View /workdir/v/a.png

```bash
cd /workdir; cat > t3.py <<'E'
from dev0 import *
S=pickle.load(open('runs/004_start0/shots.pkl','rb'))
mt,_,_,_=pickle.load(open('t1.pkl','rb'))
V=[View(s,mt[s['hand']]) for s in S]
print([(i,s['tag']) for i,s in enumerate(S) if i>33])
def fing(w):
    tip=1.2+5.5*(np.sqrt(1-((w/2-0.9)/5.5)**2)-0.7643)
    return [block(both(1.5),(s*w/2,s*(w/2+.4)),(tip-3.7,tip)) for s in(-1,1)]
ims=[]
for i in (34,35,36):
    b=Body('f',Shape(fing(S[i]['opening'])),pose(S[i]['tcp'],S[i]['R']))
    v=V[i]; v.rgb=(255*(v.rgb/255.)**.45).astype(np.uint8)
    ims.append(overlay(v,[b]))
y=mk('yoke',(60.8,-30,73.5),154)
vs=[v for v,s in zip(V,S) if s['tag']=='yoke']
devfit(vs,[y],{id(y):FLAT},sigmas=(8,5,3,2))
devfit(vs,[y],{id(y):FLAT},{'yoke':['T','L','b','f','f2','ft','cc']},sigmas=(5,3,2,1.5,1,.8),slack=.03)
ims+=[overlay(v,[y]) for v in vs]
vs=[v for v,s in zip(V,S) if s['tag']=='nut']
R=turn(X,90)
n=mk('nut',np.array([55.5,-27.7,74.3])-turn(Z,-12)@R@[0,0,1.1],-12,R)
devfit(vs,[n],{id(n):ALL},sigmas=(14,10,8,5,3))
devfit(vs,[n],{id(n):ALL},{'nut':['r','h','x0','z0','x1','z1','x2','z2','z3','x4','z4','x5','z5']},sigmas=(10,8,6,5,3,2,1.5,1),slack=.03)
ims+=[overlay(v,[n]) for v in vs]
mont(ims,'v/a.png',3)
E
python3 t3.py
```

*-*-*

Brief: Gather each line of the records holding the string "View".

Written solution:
View /workdir/v/a.png
V=[View(s,mt[s['hand']]) for s in S]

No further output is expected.